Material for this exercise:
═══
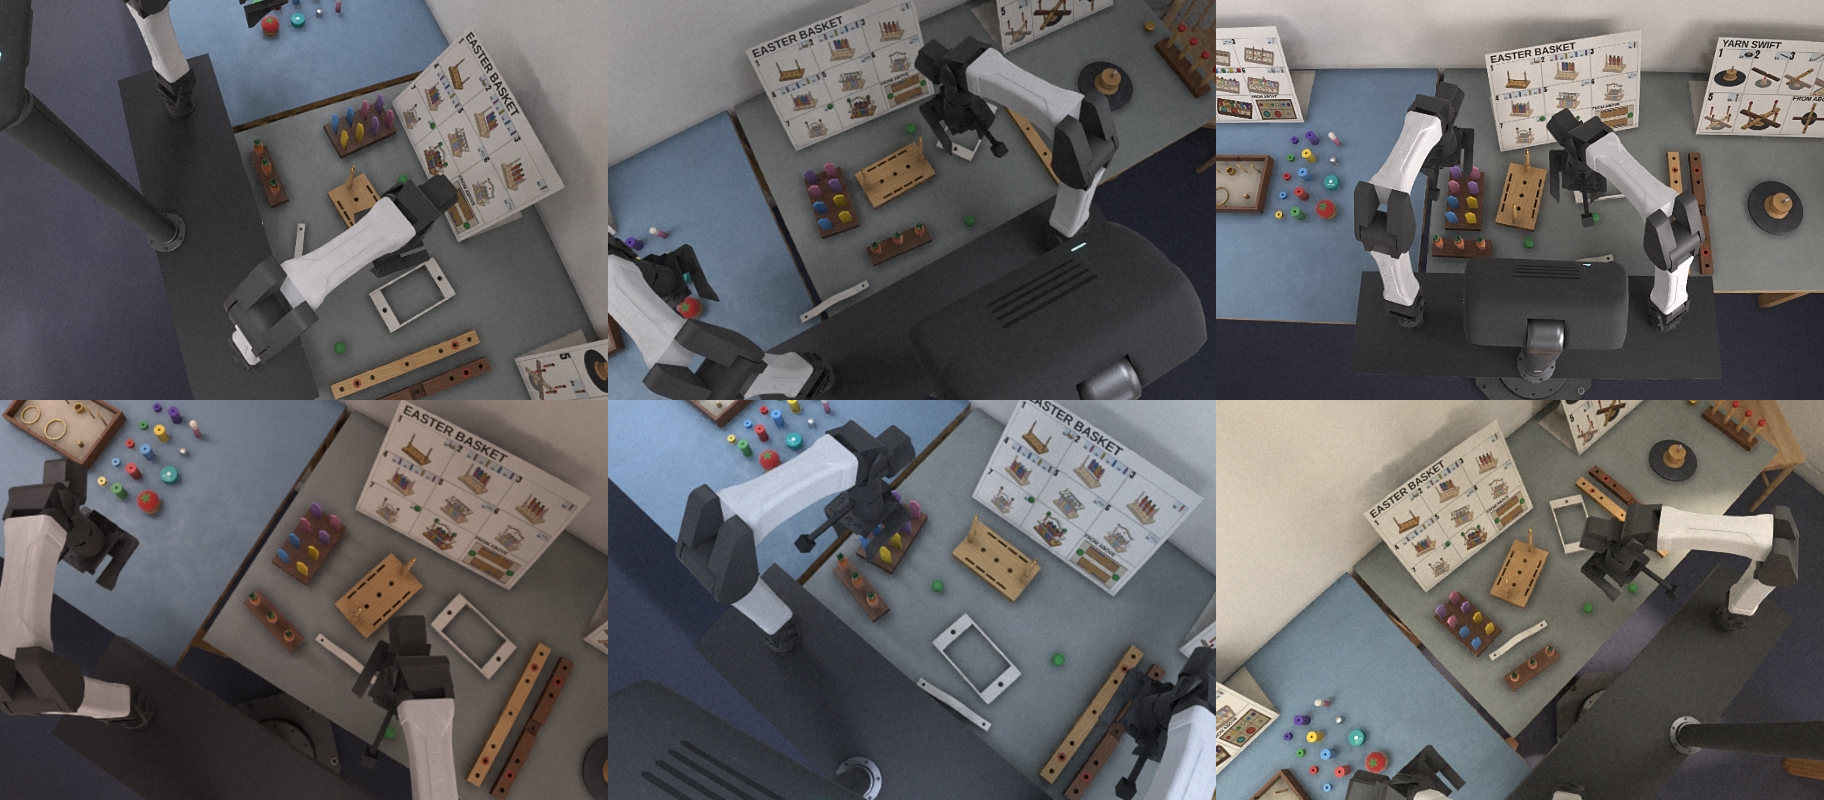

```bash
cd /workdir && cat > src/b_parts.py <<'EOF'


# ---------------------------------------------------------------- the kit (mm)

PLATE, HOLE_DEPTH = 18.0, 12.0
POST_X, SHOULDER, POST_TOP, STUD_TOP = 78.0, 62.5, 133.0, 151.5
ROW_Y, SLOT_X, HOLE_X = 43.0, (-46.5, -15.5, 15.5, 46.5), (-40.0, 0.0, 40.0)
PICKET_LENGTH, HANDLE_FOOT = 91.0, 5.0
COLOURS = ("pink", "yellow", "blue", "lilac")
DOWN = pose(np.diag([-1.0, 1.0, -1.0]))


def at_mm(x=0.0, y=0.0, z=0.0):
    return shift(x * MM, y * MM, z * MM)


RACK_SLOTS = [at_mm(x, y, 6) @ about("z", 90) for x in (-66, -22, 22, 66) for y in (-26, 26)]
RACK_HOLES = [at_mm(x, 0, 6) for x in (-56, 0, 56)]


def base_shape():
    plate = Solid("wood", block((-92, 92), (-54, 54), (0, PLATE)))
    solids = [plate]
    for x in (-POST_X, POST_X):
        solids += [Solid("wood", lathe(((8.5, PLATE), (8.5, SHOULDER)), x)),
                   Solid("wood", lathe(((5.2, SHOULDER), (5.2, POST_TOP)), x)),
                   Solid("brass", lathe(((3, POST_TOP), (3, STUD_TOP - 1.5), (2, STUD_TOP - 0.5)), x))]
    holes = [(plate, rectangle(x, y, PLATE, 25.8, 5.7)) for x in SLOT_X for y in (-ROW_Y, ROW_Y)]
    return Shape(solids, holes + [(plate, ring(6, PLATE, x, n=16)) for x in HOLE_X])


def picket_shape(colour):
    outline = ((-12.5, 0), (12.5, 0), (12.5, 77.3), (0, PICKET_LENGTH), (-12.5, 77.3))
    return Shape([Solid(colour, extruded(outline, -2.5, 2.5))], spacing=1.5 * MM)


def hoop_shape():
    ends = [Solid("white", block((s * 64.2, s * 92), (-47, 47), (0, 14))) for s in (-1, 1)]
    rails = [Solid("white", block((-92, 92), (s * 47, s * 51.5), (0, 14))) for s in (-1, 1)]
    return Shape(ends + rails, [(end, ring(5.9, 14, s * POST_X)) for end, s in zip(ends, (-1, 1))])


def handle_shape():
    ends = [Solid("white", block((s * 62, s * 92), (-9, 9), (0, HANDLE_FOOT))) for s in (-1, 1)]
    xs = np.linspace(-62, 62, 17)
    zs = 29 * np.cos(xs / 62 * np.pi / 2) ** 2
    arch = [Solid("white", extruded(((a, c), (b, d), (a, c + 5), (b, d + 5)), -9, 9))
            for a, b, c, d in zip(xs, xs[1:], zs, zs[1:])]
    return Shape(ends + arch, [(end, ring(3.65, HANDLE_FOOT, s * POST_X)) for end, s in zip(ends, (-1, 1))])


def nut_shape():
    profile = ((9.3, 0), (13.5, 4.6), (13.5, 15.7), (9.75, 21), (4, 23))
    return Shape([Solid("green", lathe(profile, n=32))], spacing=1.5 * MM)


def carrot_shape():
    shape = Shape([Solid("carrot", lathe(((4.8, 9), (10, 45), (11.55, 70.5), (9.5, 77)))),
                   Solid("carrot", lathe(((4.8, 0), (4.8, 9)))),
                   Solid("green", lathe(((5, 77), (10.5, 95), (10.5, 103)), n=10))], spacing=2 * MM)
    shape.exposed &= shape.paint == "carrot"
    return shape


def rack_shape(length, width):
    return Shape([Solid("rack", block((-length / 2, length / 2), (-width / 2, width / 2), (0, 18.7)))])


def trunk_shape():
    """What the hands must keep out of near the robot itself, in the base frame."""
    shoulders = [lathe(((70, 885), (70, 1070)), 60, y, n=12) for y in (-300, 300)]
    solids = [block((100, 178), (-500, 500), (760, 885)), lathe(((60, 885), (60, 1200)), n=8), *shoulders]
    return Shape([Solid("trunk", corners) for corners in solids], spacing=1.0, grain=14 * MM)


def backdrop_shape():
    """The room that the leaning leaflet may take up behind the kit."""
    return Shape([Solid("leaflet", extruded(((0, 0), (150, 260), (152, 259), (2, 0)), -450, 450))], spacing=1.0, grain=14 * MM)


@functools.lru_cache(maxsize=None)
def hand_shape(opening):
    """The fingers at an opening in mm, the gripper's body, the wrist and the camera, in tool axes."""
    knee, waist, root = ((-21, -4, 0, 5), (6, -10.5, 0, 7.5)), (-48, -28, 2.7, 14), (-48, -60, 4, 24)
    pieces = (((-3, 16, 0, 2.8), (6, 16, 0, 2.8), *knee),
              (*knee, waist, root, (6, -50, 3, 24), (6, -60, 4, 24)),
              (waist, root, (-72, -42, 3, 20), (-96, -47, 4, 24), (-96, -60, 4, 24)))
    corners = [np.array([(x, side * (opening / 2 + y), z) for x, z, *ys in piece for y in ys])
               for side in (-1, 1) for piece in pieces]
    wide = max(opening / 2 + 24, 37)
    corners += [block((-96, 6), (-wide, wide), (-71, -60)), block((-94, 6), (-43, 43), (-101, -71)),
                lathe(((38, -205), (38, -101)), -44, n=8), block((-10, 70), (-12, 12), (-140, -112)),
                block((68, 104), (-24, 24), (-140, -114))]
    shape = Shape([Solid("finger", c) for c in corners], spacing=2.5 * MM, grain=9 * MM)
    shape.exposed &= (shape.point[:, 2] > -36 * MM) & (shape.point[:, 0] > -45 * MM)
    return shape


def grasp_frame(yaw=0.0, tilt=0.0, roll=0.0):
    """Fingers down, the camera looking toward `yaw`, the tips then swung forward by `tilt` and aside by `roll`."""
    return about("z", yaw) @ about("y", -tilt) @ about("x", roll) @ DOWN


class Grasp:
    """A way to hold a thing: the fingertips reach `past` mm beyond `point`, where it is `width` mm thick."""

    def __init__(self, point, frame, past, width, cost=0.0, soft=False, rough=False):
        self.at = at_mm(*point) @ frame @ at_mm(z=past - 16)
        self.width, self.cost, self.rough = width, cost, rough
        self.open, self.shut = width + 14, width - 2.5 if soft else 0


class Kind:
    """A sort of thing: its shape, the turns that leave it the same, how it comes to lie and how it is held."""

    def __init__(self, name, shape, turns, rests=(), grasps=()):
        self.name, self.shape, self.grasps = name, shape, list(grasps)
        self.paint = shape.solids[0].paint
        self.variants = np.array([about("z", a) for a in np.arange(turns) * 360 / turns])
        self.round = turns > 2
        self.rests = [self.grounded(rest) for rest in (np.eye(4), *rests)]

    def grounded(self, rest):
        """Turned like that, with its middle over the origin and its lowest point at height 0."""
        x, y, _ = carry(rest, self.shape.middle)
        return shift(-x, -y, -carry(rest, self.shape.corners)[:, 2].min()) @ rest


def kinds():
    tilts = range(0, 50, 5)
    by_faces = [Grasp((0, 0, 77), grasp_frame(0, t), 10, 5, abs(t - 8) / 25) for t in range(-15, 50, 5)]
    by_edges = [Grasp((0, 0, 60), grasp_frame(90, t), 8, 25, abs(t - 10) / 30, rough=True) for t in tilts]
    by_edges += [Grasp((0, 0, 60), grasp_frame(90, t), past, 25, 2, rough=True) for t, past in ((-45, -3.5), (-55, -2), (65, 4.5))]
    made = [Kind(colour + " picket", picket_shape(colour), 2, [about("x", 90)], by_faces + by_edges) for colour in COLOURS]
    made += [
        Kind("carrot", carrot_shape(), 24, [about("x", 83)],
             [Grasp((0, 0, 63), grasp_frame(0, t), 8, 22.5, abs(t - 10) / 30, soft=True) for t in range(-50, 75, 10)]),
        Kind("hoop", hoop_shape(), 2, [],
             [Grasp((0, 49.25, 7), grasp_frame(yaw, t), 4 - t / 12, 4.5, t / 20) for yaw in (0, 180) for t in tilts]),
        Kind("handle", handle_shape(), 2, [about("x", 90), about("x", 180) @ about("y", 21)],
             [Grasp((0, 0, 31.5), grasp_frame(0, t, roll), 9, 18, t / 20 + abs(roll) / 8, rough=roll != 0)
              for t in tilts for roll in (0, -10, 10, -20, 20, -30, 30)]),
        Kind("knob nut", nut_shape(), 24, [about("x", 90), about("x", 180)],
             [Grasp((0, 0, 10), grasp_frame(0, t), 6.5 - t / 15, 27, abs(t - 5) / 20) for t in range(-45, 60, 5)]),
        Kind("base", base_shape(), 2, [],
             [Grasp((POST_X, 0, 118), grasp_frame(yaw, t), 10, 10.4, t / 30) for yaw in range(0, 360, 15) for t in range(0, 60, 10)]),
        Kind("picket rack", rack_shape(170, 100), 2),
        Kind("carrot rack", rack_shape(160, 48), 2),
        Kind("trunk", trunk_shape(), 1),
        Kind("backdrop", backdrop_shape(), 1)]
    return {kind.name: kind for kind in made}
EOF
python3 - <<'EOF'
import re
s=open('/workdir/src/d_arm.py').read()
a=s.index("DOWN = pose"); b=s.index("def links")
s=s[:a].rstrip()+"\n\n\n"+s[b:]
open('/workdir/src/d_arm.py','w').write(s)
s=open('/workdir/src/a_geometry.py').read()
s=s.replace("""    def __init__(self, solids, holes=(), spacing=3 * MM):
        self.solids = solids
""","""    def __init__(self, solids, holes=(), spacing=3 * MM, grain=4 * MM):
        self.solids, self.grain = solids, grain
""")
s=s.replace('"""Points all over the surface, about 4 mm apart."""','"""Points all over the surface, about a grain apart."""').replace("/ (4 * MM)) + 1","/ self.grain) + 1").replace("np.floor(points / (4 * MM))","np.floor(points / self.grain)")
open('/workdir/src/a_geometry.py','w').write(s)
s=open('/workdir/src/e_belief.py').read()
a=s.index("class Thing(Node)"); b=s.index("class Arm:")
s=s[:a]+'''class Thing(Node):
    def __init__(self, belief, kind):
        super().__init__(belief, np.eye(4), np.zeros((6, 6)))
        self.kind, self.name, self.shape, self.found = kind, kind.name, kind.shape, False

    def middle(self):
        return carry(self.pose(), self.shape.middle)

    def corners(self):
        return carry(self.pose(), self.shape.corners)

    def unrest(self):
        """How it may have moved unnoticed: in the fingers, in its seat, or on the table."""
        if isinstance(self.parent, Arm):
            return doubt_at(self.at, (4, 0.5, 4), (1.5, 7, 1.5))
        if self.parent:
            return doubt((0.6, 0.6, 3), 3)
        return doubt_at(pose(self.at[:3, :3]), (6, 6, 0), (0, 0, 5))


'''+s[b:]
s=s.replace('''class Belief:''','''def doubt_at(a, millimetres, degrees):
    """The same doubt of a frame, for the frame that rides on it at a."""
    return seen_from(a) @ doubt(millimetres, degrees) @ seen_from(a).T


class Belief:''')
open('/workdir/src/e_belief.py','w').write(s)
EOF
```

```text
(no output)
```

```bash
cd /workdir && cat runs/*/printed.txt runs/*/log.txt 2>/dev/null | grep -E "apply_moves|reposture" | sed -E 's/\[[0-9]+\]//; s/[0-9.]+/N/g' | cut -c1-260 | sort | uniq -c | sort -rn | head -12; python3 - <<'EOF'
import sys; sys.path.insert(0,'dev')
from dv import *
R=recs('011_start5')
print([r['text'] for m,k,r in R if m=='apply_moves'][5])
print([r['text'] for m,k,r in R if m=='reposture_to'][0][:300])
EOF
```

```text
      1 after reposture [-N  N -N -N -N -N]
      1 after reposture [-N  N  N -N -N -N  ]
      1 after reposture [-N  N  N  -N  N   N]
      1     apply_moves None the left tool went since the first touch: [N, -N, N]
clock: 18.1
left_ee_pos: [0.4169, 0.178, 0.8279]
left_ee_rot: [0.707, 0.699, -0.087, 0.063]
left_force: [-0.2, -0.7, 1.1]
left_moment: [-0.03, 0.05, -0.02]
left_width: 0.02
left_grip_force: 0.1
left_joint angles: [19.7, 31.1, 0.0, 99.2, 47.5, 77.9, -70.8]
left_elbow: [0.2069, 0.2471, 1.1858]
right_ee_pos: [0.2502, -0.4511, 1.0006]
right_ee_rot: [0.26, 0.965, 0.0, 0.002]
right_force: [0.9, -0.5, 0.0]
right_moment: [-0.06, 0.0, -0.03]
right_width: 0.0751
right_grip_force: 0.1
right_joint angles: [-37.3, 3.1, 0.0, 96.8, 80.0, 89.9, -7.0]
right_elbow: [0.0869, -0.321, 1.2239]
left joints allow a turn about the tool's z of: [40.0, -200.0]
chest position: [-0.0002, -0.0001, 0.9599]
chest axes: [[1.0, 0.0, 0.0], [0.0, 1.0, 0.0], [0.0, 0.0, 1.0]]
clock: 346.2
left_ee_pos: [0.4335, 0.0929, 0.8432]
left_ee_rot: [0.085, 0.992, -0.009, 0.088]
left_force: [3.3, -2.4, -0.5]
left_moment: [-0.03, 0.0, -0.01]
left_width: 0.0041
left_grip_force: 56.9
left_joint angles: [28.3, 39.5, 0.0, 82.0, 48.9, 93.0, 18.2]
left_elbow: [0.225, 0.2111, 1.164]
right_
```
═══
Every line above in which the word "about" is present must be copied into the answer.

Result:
RACK_SLOTS = [at_mm(x, y, 6) @ about("z", 90) for x in (-66, -22, 22, 66) for y in (-26, 26)]
    return about("z", yaw) @ about("y", -tilt) @ about("x", roll) @ DOWN
        self.variants = np.array([about("z", a) for a in np.arange(turns) * 360 / turns])
    made = [Kind(colour + " picket", picket_shape(colour), 2, [about("x", 90)], by_faces + by_edges) for colour in COLOURS]
        Kind("carrot", carrot_shape(), 24, [about("x", 83)],
        Kind("handle", handle_shape(), 2, [about("x", 90), about("x", 180) @ about("y", 21)],
        Kind("knob nut", nut_shape(), 24, [about("x", 90), about("x", 180)],
s=s.replace('"""Points all over the surface, about 4 mm apart."""','"""Points all over the surface, about a grain apart."""').replace("/ (4 * MM)) + 1","/ self.grain) + 1").replace("np.floor(points / (4 * MM))","np.floor(points / self.grain)")
left joints allow a turn about the tool's z of: [40.0, -200.0]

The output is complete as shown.